Bosses, like in real life, are rubbish in games.

This isn't made easier by the GameCube's controls. That you're holding a controller that offers a stick for each thumb but can't assign the camera to the right stick is like having a hand tied behind your back and dipped in acid. Holding down the right trigger to 'look', meaning you can no longer move back and forward, is - in hindsight - so very aggravating. And never more so than when trying to battle some massively over-powered boss that's killing you before you can even turn to look at it.

I just want a "skip boss" button. Yes, boss lovers find this disgusting. But oddly enough, when I've paid for a game, I want to be able to play that game. I've yet to buy a film that won't let me watch it until the end unless I complete some algebra, nor read a book that midway through refuses to let me turn the pages until I've memorised all the capital cities in Asia. So why am I not allowed to see the rest of a game just because the developers decided to put in a massive obstacle?
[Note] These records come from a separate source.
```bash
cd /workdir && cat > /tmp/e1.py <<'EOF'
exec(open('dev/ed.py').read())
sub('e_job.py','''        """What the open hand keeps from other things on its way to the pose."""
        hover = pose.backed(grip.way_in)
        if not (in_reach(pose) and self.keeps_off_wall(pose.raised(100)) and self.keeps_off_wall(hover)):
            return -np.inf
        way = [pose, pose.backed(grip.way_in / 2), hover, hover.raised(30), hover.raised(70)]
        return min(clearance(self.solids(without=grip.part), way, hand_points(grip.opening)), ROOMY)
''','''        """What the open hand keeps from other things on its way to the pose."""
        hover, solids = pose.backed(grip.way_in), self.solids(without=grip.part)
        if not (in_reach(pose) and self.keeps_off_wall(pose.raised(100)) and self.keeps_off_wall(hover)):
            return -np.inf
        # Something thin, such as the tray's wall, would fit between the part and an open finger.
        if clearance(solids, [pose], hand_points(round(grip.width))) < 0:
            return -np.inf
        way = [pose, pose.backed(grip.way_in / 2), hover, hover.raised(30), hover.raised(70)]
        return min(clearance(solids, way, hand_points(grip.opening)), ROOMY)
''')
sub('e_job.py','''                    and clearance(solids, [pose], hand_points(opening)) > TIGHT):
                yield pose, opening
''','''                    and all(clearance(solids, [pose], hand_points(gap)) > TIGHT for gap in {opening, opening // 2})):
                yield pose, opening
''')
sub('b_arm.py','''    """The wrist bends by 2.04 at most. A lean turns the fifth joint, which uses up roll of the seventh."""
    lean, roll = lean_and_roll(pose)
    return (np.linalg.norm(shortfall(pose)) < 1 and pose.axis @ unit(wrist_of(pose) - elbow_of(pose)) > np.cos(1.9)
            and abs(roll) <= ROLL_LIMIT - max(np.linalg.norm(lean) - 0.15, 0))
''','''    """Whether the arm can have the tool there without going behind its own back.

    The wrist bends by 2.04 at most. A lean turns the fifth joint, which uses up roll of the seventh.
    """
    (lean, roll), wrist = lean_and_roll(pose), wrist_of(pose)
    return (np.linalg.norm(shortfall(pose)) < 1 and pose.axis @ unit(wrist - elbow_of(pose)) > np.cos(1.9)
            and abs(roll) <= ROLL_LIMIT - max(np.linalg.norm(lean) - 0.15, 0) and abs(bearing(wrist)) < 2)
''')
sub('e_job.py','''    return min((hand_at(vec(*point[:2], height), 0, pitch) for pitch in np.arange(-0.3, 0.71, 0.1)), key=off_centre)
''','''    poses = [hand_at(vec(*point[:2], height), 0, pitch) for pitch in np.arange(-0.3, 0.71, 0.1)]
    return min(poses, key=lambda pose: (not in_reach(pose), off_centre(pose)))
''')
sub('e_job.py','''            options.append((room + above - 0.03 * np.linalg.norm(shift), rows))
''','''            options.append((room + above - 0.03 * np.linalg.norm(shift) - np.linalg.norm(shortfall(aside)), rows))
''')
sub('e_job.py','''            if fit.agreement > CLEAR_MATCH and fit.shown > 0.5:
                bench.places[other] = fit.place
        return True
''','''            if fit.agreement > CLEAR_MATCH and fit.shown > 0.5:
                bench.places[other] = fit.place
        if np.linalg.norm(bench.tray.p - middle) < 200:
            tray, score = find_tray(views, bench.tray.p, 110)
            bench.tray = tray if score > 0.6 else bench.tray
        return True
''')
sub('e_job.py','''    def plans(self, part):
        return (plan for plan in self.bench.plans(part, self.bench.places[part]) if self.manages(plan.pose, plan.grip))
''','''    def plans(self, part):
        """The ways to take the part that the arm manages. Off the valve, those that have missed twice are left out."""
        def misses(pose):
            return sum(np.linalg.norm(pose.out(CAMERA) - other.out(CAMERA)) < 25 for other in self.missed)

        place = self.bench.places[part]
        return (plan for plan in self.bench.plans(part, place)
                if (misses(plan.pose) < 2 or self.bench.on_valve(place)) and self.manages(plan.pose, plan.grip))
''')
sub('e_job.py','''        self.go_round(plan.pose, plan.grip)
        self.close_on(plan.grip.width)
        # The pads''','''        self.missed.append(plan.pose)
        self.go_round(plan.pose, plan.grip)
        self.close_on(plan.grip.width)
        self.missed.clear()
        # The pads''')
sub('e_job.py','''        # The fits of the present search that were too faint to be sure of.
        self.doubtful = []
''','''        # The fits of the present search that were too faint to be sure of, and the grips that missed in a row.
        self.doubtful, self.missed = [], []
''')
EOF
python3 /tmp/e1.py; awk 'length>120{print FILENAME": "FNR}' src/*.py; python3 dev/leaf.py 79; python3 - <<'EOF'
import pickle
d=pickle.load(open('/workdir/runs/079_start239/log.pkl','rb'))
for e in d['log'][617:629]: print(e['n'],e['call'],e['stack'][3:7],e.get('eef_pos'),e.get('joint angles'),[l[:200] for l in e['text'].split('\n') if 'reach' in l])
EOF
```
This is the reason I've never seen the end of Metroid Prime. You may think me a pathetic weakling, and that's fine, but I absolutely cannot defeat Meta Ridley. That's the penultimate boss! I've no idea how I'd stand against the Metroid Prime itself. So despite having invested so many hours into this, I don't know how it ends. Sure, I could look at YouTube now, but I certainly couldn't in 2002 when I first played it.

Poor Samus - no one has their skills stolen so frequently.

(This gets far, far worse for Metroid Prime 2: Echoes, which I've only seen the first half of thanks to a boss fight I can't even complete the first of four stages for. Give me a mouse and keyboard and I'd be fine - but not with a cack-handed GC controller.)

This isn't helped by Metroid Prime's ghastly lack of checkpoints. Relying entirely on visiting save stations, any boss that isn't located near one (see: most of them) means retracing such enormous stretches of the game to find them again. How is that fun for anyone? It's not! Stop it!

See! It's so sad that my retrospective of such a magnificent game has become so bitter, and it's all because of stupid bosses. So we're putting them on hold until we can find some sort of compromise.